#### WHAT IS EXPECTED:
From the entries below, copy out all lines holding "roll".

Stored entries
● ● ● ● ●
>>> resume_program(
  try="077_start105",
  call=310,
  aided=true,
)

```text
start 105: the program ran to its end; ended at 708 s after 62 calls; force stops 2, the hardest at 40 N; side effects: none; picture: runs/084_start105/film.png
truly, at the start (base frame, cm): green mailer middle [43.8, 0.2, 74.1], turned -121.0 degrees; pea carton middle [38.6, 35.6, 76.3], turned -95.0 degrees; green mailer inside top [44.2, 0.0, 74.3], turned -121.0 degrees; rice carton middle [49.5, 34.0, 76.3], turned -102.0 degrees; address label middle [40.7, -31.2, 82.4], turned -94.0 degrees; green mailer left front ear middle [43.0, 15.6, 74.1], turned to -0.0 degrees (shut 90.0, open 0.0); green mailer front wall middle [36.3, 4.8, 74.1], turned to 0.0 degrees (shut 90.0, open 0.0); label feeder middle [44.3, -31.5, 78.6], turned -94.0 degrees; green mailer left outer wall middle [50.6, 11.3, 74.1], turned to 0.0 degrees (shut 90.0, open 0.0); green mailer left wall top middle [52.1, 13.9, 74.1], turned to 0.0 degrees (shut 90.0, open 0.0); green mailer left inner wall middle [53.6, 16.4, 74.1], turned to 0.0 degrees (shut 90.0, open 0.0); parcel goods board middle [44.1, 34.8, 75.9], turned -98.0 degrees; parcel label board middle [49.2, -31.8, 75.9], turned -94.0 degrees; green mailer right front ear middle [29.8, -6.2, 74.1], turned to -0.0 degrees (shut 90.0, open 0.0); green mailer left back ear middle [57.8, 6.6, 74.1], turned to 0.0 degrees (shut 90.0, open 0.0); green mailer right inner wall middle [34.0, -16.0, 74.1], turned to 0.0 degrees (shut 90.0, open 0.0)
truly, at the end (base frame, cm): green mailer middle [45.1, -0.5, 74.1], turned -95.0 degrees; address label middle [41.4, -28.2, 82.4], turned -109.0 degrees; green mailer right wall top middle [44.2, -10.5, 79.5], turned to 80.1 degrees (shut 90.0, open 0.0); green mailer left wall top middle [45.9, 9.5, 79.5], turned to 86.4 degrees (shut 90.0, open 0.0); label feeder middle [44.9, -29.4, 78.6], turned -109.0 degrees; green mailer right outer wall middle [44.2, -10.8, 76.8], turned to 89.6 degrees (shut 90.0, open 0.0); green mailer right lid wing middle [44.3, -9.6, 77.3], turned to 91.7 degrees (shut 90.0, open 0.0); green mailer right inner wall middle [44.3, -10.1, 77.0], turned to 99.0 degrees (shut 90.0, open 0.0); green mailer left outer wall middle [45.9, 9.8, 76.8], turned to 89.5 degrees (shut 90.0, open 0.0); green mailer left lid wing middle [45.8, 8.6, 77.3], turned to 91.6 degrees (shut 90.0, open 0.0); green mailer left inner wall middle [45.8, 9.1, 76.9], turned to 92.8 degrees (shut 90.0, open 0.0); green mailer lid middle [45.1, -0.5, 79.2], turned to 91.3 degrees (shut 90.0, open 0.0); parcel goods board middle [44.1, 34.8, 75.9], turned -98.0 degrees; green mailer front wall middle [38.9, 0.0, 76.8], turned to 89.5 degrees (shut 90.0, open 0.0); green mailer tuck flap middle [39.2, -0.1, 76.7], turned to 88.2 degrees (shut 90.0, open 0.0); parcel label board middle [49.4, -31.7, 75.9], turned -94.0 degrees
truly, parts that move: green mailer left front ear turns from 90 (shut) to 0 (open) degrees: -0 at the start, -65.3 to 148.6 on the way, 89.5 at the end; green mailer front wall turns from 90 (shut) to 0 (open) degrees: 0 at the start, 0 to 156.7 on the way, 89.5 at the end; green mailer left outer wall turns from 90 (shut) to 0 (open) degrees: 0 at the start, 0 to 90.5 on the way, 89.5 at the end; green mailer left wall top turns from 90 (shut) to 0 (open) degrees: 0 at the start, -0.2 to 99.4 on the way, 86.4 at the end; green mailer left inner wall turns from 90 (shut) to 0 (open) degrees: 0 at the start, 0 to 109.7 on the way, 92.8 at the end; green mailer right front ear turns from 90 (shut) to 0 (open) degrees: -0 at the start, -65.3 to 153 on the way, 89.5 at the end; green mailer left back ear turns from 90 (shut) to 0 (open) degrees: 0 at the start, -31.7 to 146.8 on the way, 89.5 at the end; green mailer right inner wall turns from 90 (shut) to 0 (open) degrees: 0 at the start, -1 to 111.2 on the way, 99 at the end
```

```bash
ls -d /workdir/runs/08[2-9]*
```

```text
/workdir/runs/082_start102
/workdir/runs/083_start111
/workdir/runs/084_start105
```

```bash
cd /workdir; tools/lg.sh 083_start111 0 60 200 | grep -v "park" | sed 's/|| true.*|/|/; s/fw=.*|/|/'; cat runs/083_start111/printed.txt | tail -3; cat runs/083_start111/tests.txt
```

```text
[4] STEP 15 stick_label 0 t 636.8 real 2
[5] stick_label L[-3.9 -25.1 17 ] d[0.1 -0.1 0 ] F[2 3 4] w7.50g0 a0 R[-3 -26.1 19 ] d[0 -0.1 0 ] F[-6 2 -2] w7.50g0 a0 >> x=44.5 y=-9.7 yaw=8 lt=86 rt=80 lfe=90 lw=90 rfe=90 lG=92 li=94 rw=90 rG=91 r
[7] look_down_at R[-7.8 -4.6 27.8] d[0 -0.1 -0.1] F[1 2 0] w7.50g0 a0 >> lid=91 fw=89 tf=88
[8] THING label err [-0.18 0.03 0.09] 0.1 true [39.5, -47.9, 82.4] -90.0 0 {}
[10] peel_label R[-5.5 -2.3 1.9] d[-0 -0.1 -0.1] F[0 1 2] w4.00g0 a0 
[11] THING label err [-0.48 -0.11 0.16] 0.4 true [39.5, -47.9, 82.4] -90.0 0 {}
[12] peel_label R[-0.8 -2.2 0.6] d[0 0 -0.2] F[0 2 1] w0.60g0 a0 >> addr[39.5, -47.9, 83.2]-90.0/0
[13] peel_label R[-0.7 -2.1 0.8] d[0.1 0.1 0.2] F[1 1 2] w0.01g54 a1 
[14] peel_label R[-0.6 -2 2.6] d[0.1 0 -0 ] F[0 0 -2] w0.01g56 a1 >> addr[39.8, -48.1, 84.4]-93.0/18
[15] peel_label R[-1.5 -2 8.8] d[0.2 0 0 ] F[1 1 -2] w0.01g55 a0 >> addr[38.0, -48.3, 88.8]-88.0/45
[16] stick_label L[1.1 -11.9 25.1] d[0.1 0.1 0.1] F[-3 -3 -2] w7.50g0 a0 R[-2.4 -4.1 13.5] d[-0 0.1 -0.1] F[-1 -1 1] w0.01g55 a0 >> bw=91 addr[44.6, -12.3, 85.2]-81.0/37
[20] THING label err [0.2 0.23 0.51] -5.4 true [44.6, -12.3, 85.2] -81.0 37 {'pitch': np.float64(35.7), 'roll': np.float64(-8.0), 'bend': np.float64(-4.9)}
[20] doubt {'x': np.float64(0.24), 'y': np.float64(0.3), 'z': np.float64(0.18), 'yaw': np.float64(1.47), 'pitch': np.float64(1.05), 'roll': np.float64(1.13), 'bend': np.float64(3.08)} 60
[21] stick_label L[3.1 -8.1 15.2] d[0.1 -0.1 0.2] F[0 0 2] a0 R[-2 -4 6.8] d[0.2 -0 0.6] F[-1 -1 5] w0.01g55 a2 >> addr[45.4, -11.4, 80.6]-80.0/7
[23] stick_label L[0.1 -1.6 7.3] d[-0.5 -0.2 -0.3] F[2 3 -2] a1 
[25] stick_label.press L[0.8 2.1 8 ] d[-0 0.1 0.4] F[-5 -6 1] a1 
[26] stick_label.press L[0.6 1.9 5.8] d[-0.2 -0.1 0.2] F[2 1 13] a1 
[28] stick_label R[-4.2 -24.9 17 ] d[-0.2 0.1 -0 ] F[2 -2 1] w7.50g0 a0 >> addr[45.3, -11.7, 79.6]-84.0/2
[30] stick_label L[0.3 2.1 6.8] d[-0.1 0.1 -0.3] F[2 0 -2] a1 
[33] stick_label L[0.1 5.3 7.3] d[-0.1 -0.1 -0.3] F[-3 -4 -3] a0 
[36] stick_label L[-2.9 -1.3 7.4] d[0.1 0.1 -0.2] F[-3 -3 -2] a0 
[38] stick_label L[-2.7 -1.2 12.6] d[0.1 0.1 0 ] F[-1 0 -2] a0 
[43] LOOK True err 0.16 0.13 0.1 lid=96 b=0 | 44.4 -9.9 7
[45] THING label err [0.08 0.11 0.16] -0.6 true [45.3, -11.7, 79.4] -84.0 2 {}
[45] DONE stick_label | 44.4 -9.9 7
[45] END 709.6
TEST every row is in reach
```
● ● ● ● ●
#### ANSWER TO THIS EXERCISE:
[20] THING label err [0.2 0.23 0.51] -5.4 true [44.6, -12.3, 85.2] -81.0 37 {'pitch': np.float64(35.7), 'roll': np.float64(-8.0), 'bend': np.float64(-4.9)}
[20] doubt {'x': np.float64(0.24), 'y': np.float64(0.3), 'z': np.float64(0.18), 'yaw': np.float64(1.47), 'pitch': np.float64(1.05), 'roll': np.float64(1.13), 'bend': np.float64(3.08)} 60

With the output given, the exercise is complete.